Heureusement les filles étaient jolies.

Ma fille

Ma fille, un film italien de Laura Bispuri, avec Sara Casu (Vittoria), Valeria Golino et Alba Rohrwacher (les deux mères).

Rien de tentant à l’affiche, ou du déjà vu… mais nous étions en manque, alors pourquoi ne pas risquer ce drame social en Sardaigne ?

Un long-métrage lent sur deux femmes qui s’arrachent un enfant, et l’écartèlement de cette petite fille entre celle qui l’a abandonnée et celle qui l’a adoptée.
on ne s’ennuie pas, mais c’est tout comme…

Hedy Lamarr : From Extase to WIFI

Hedy Lamarr : From Extase to WIFI, un film d’Alexandra Dean, dont le titre original est Bombshell, the Hedy Lamarr Story

“Je sais que je ne sais rien”, et il date, mon souvenir de Samson et Dalila réalisé par Cecil B. DeMille…
Ce film confirme donc à la fois mon inculture cinématographique et mon inculture scientifique puisque ce nom de Hedy Lamarr, alias Hedwig Eva Maria Kiesler, ne me dit rien.
L’autre jour Giacometti, aujourd’hui Hedy Lamarr… je regrette de ne pas avoir pris ma retraite plus tôt, à courir les biopics pour découvrir des personnalités dont j’ignorais tout.
je n’avais non plus jamais entendu parler du « saut de fréquence »… Peut-être une leçon de physique que j’ai oubliée ou, plus probablement, que j’ai oublié d’apprendre.

A Georges Brassens qui chantait – « on ne demande pas aux filles d’avoir inventé la poudre » -, et à tous les adeptes du « sois belle et tais-toi », l’actrice démontre, scientifiquement, qu’on peut être belle et, « en même temps », intelligente.

Un documentaire très intéressant, malheureusement distribué en VOST alors que l’essentiel est dans le commentaire et les entretiens qui accompagnent la mise en scène, par elle-même remarquable. Dommage qu’il faille se polariser, le cou tendu vers l’écran, sur des bouts de phrases, souvent mal tronqués, qui défilent trop vite, image après image, au lieu d’écouter le propos en en regardant l’illustration cinématographique.
Je le répète, je vais au cinéma pour voir, et non pas pour lire.
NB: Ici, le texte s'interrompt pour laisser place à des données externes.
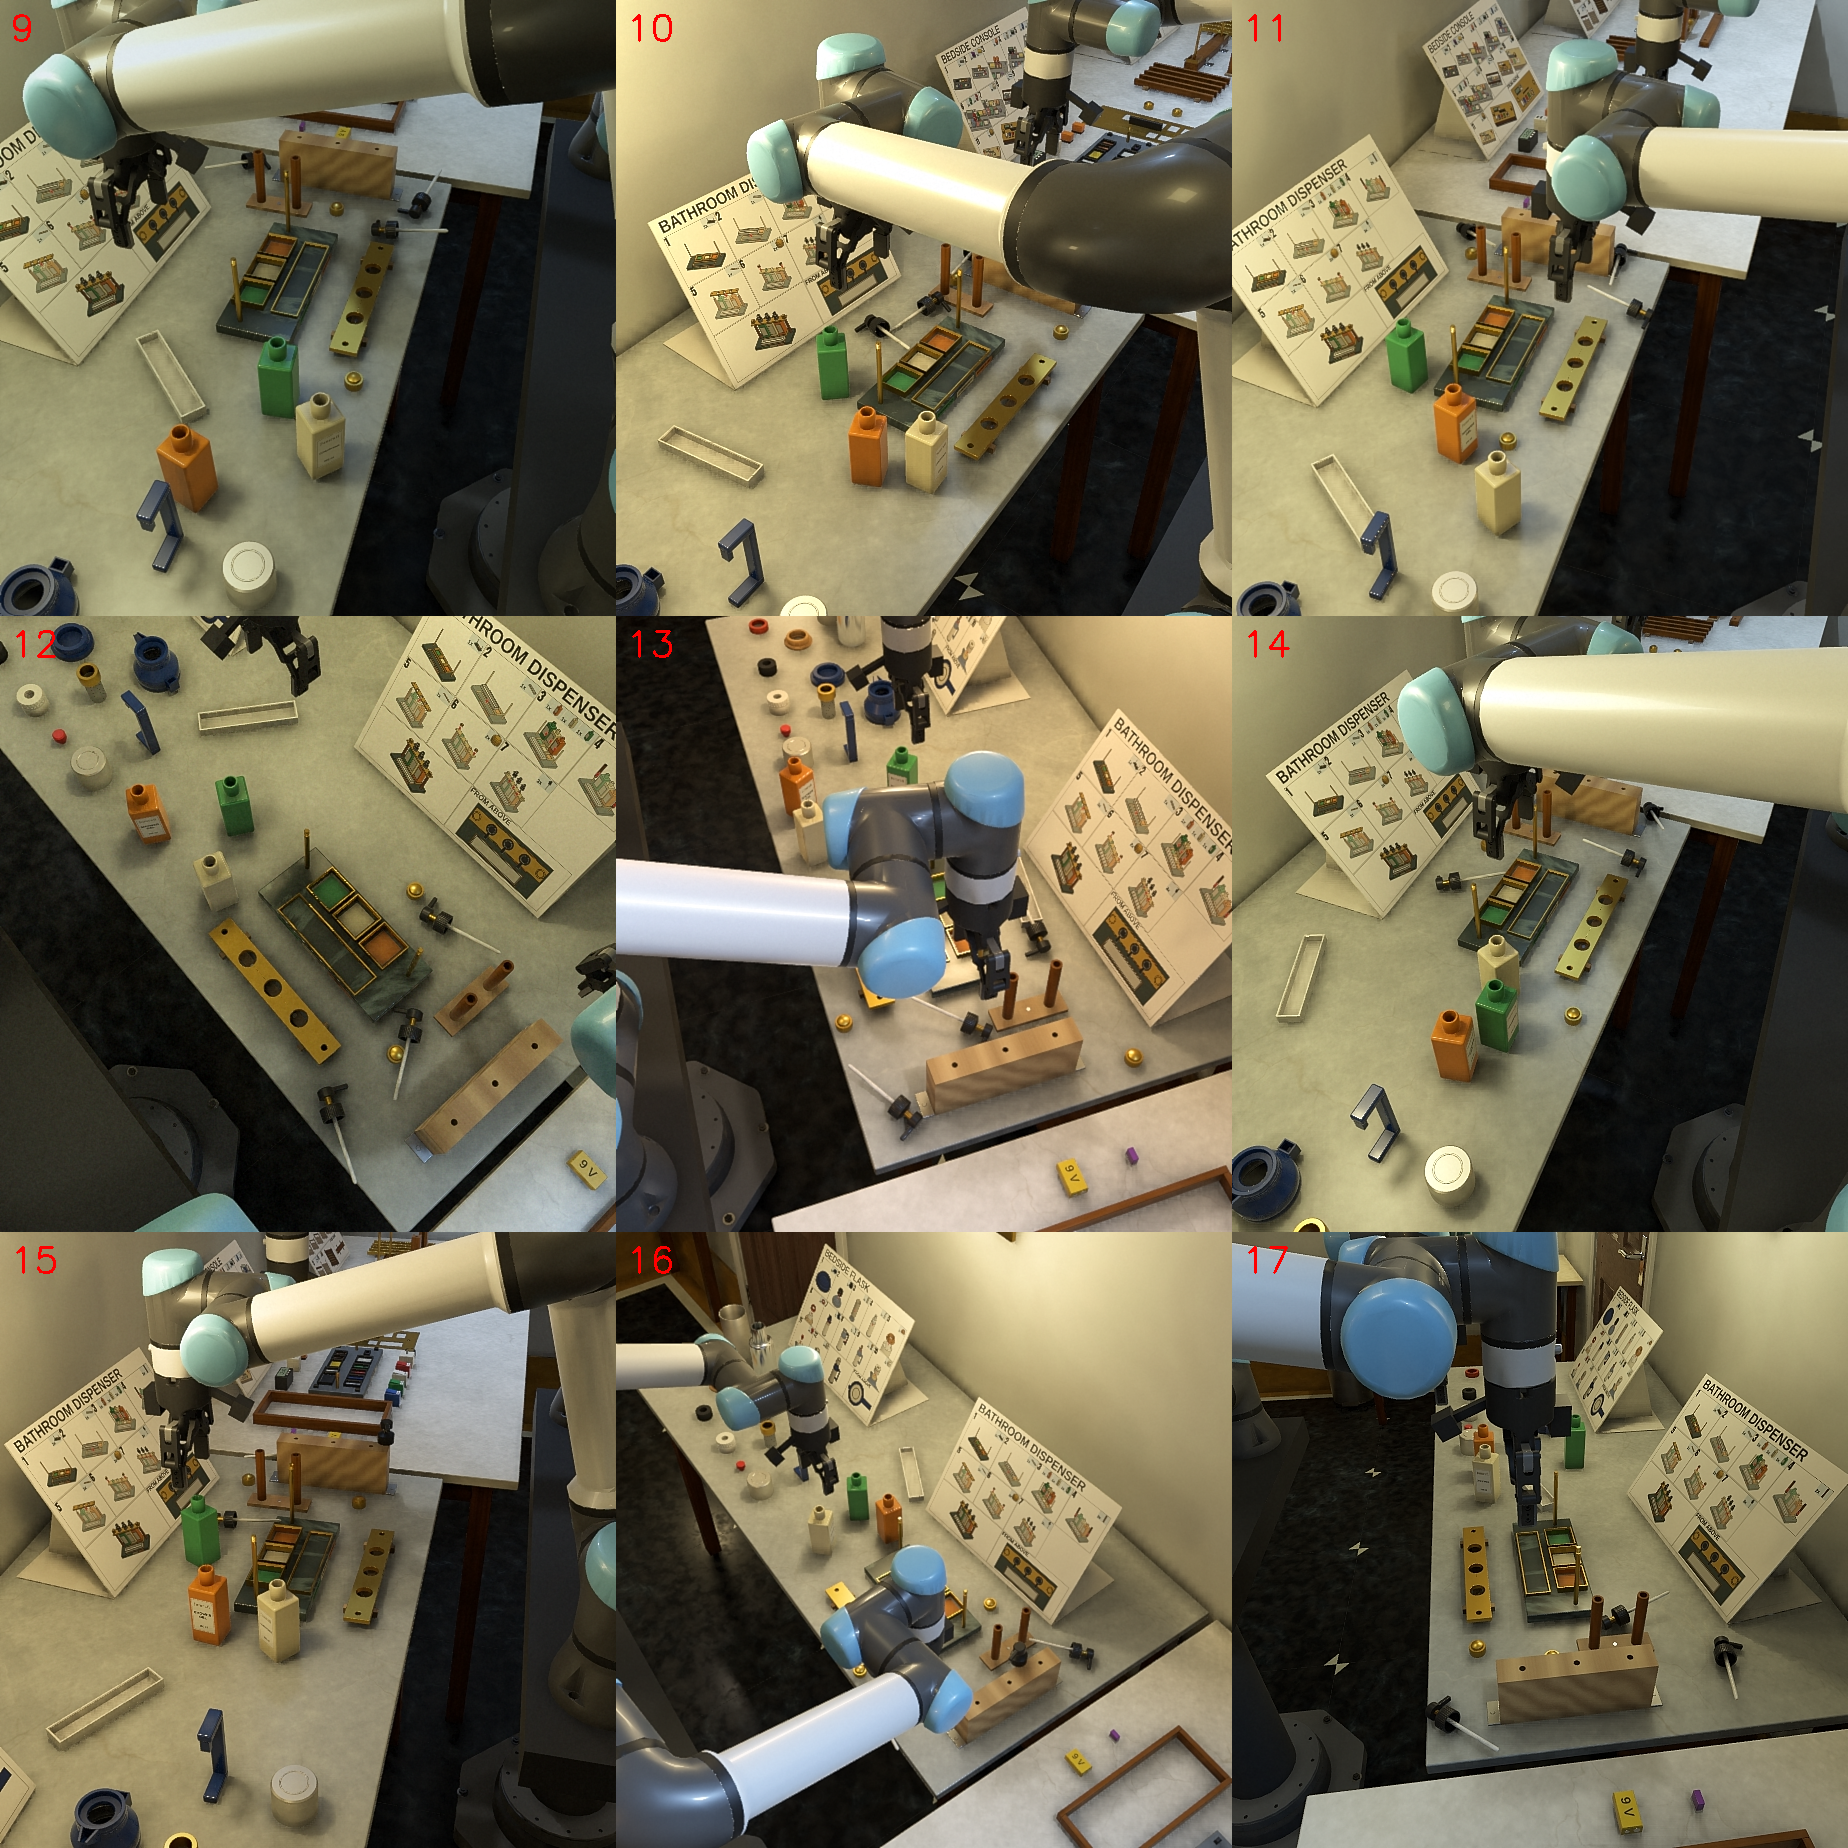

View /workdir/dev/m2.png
Sous cette réserve, on peut s’extasier devant une telle femme.

Sicario : la guerre des cartels

Sicario : la guerre des cartels, un film de Stefano Sollima, avec Josh Brolin (l’agent fédéral Matt Graver), Benicio Del Toro (le tueur à gages – ou sicaire – Alejandro) et Isabela Moner (Isabela, la fille du chef de cartel Carlos Reyes).

« Il faut faire aux méchants guerre continuelle »
(La Fontaine : Les Loups et les Brebis)

J’avais aimé, fin 2015, le Sicario de Denis Villeneuve.
Avec les cartels de la drogue, le trafic des migrants et le terrorisme à la frontière du Texas et du Mexique, ce nouvel opus reste malheureusement totalement d’actualité, ainsi que ce que j’en ai écrit à l’époque. Contre ces fléaux, il faut la Tolérance zéro, et le bon droit commande de ne pas s’encombrer de « l’état de droit ».
Ce long-métrage rappelle aussi, à sa manière, la morale de La Fontaine dans Les Vautours et les Pigeons :

« Tenez toujours divisés les méchants :
La sûreté du reste de la terre
Dépend de là. Semez entre eux la guerre ».